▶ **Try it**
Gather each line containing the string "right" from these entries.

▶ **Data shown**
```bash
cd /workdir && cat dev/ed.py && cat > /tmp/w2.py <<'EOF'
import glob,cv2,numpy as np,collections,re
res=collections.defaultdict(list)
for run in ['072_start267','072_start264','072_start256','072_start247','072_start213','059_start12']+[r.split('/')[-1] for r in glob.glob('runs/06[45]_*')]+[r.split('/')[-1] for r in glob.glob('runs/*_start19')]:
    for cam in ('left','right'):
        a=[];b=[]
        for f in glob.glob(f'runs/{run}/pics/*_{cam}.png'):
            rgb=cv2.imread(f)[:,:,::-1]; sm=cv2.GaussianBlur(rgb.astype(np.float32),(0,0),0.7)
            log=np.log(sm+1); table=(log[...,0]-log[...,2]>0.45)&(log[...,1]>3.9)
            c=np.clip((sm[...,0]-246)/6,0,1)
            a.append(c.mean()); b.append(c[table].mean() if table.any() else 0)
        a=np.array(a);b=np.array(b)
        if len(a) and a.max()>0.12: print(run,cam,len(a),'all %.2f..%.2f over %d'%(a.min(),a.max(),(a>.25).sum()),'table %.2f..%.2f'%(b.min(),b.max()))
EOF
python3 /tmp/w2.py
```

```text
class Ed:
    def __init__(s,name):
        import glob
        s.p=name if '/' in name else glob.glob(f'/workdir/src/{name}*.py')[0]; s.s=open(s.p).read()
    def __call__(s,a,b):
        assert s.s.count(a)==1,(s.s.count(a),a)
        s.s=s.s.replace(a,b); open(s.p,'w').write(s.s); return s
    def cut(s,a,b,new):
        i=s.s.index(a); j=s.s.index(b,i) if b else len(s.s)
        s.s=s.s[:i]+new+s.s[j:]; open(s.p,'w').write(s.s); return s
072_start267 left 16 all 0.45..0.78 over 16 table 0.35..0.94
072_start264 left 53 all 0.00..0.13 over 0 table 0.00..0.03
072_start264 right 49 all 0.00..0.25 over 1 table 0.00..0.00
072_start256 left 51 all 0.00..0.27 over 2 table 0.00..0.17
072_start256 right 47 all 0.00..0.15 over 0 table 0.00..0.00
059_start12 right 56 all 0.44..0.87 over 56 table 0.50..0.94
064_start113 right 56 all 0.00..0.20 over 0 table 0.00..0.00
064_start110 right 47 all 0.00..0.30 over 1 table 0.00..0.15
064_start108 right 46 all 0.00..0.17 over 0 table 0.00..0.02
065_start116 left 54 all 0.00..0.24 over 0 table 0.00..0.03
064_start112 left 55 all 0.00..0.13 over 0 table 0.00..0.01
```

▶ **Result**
    for cam in ('left','right'):
072_start264 right 49 all 0.00..0.25 over 1 table 0.00..0.00
072_start256 right 47 all 0.00..0.15 over 0 table 0.00..0.00
059_start12 right 56 all 0.44..0.87 over 56 table 0.50..0.94
064_start113 right 56 all 0.00..0.20 over 0 table 0.00..0.00
064_start110 right 47 all 0.00..0.30 over 1 table 0.00..0.15
064_start108 right 46 all 0.00..0.17 over 0 table 0.00..0.02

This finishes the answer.